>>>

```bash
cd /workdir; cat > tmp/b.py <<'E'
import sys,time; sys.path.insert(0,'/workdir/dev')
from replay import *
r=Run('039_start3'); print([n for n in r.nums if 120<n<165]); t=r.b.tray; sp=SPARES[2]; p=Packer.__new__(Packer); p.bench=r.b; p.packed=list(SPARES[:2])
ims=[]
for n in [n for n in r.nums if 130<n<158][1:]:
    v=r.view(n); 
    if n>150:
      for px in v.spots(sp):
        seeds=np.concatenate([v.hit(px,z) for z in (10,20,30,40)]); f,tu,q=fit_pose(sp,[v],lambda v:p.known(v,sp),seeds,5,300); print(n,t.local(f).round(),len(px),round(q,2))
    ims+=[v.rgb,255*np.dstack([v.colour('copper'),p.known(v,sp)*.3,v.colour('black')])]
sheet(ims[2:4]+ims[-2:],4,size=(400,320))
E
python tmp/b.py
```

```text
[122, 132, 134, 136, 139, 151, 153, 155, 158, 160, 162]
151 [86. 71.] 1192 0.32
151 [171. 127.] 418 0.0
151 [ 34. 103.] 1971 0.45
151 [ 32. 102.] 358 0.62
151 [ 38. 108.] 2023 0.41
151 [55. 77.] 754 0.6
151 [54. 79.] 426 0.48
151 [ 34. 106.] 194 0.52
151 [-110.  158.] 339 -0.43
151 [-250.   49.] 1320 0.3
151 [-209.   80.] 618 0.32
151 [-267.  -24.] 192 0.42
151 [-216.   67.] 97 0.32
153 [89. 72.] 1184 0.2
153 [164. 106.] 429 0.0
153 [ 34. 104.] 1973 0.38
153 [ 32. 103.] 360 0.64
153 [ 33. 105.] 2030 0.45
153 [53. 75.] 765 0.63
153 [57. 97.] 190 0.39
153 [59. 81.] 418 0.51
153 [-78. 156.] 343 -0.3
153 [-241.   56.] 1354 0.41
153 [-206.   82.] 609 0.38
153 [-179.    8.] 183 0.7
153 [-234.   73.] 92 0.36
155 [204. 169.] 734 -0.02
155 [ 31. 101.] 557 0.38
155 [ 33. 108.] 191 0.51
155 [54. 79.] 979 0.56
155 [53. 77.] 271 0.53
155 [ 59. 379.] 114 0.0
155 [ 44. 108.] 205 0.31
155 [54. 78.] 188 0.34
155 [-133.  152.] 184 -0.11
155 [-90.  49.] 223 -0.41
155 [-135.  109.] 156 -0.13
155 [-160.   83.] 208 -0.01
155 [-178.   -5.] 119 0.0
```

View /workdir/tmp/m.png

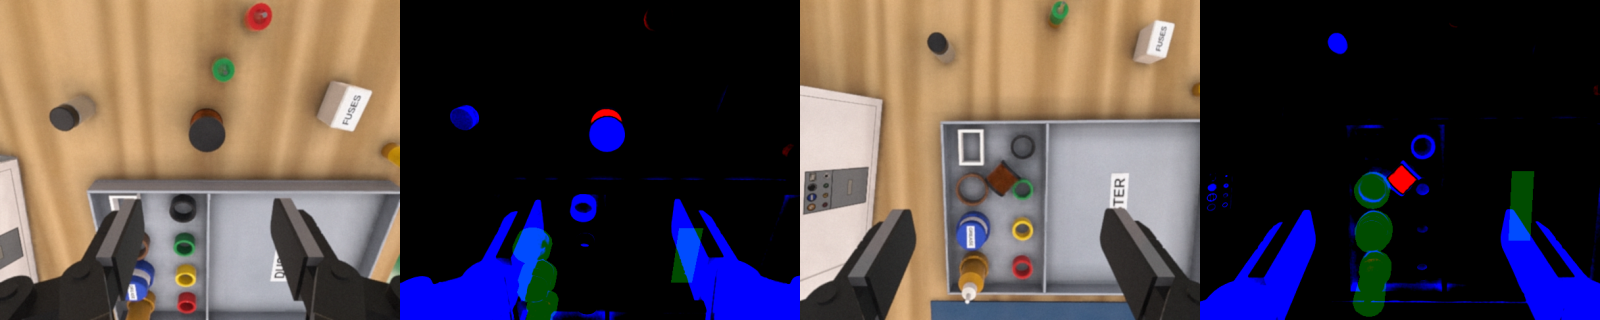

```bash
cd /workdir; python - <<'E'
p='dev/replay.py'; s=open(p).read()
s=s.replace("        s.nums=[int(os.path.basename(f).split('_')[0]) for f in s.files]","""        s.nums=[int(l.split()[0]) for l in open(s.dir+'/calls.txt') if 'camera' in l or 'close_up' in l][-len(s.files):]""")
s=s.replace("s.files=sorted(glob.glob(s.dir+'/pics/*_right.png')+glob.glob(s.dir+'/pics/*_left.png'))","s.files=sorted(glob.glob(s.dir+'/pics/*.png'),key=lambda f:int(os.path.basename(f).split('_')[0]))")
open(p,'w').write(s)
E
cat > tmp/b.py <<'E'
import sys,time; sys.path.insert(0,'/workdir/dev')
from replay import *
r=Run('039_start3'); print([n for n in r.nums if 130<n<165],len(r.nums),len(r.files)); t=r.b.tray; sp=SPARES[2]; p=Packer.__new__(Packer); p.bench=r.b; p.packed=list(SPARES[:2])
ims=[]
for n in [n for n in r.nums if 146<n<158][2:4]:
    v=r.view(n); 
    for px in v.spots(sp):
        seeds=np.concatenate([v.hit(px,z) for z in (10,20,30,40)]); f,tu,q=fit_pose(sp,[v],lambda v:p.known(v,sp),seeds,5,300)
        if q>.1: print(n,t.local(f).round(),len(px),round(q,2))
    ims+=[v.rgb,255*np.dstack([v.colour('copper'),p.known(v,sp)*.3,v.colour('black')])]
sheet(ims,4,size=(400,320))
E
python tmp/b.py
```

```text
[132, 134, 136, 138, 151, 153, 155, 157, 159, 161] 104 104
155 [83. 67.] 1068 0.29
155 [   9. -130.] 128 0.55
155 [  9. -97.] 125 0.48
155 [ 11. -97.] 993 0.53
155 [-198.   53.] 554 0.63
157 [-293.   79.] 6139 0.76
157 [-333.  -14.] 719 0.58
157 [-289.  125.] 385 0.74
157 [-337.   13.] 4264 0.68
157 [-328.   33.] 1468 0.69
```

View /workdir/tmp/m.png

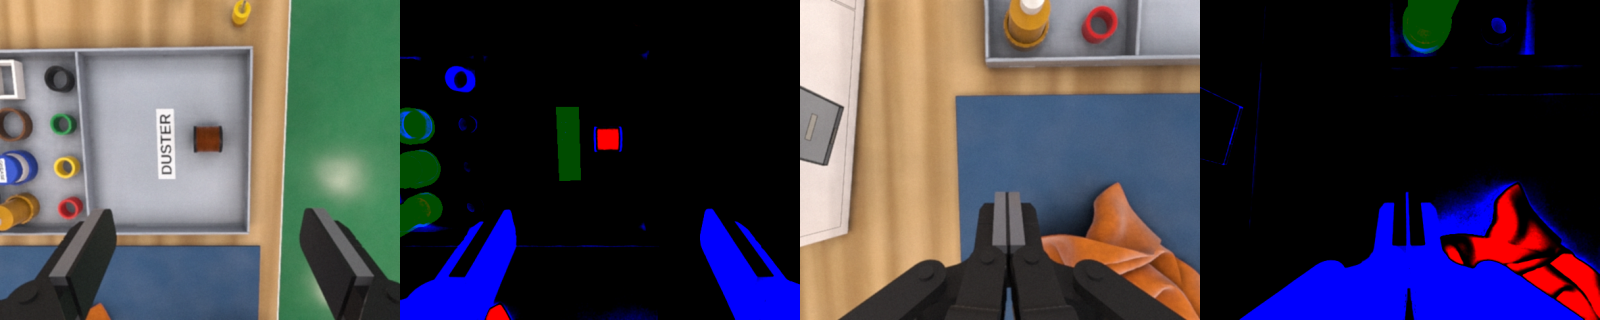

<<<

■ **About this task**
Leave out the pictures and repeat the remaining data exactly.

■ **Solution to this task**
```bash
cd /workdir; cat > tmp/b.py <<'E'
import sys,time; sys.path.insert(0,'/workdir/dev')
from replay import *
r=Run('039_start3'); print([n for n in r.nums if 120<n<165]); t=r.b.tray; sp=SPARES[2]; p=Packer.__new__(Packer); p.bench=r.b; p.packed=list(SPARES[:2])
ims=[]
for n in [n for n in r.nums if 130<n<158][1:]:
    v=r.view(n); 
    if n>150:
      for px in v.spots(sp):
        seeds=np.concatenate([v.hit(px,z) for z in (10,20,30,40)]); f,tu,q=fit_pose(sp,[v],lambda v:p.known(v,sp),seeds,5,300); print(n,t.local(f).round(),len(px),round(q,2))
    ims+=[v.rgb,255*np.dstack([v.colour('copper'),p.known(v,sp)*.3,v.colour('black')])]
sheet(ims[2:4]+ims[-2:],4,size=(400,320))
E
python tmp/b.py
```

```text
[122, 132, 134, 136, 139, 151, 153, 155, 158, 160, 162]
151 [86. 71.] 1192 0.32
151 [171. 127.] 418 0.0
151 [ 34. 103.] 1971 0.45
151 [ 32. 102.] 358 0.62
151 [ 38. 108.] 2023 0.41
151 [55. 77.] 754 0.6
151 [54. 79.] 426 0.48
151 [ 34. 106.] 194 0.52
151 [-110.  158.] 339 -0.43
151 [-250.   49.] 1320 0.3
151 [-209.   80.] 618 0.32
151 [-267.  -24.] 192 0.42
151 [-216.   67.] 97 0.32
153 [89. 72.] 1184 0.2
153 [164. 106.] 429 0.0
153 [ 34. 104.] 1973 0.38
153 [ 32. 103.] 360 0.64
153 [ 33. 105.] 2030 0.45
153 [53. 75.] 765 0.63
153 [57. 97.] 190 0.39
153 [59. 81.] 418 0.51
153 [-78. 156.] 343 -0.3
153 [-241.   56.] 1354 0.41
153 [-206.   82.] 609 0.38
153 [-179.    8.] 183 0.7
153 [-234.   73.] 92 0.36
155 [204. 169.] 734 -0.02
155 [ 31. 101.] 557 0.38
155 [ 33. 108.] 191 0.51
155 [54. 79.] 979 0.56
155 [53. 77.] 271 0.53
155 [ 59. 379.] 114 0.0
155 [ 44. 108.] 205 0.31
155 [54. 78.] 188 0.34
155 [-133.  152.] 184 -0.11
155 [-90.  49.] 223 -0.41
155 [-135.  109.] 156 -0.13
155 [-160.   83.] 208 -0.01
155 [-178.   -5.] 119 0.0
```

View /workdir/tmp/m.png


```bash
cd /workdir; python - <<'E'
p='dev/replay.py'; s=open(p).read()
s=s.replace("        s.nums=[int(os.path.basename(f).split('_')[0]) for f in s.files]","""        s.nums=[int(l.split()[0]) for l in open(s.dir+'/calls.txt') if 'camera' in l or 'close_up' in l][-len(s.files):]""")
s=s.replace("s.files=sorted(glob.glob(s.dir+'/pics/*_right.png')+glob.glob(s.dir+'/pics/*_left.png'))","s.files=sorted(glob.glob(s.dir+'/pics/*.png'),key=lambda f:int(os.path.basename(f).split('_')[0]))")
open(p,'w').write(s)
E
cat > tmp/b.py <<'E'
import sys,time; sys.path.insert(0,'/workdir/dev')
from replay import *
r=Run('039_start3'); print([n for n in r.nums if 130<n<165],len(r.nums),len(r.files)); t=r.b.tray; sp=SPARES[2]; p=Packer.__new__(Packer); p.bench=r.b; p.packed=list(SPARES[:2])
ims=[]
for n in [n for n in r.nums if 146<n<158][2:4]:
    v=r.view(n); 
    for px in v.spots(sp):
        seeds=np.concatenate([v.hit(px,z) for z in (10,20,30,40)]); f,tu,q=fit_pose(sp,[v],lambda v:p.known(v,sp),seeds,5,300)
        if q>.1: print(n,t.local(f).round(),len(px),round(q,2))
    ims+=[v.rgb,255*np.dstack([v.colour('copper'),p.known(v,sp)*.3,v.colour('black')])]
sheet(ims,4,size=(400,320))
E
python tmp/b.py
```

```text
[132, 134, 136, 138, 151, 153, 155, 157, 159, 161] 104 104
155 [83. 67.] 1068 0.29
155 [   9. -130.] 128 0.55
155 [  9. -97.] 125 0.48
155 [ 11. -97.] 993 0.53
155 [-198.   53.] 554 0.63
157 [-293.   79.] 6139 0.76
157 [-333.  -14.] 719 0.58
157 [-289.  125.] 385 0.74
157 [-337.   13.] 4264 0.68
157 [-328.   33.] 1468 0.69
```

View /workdir/tmp/m.png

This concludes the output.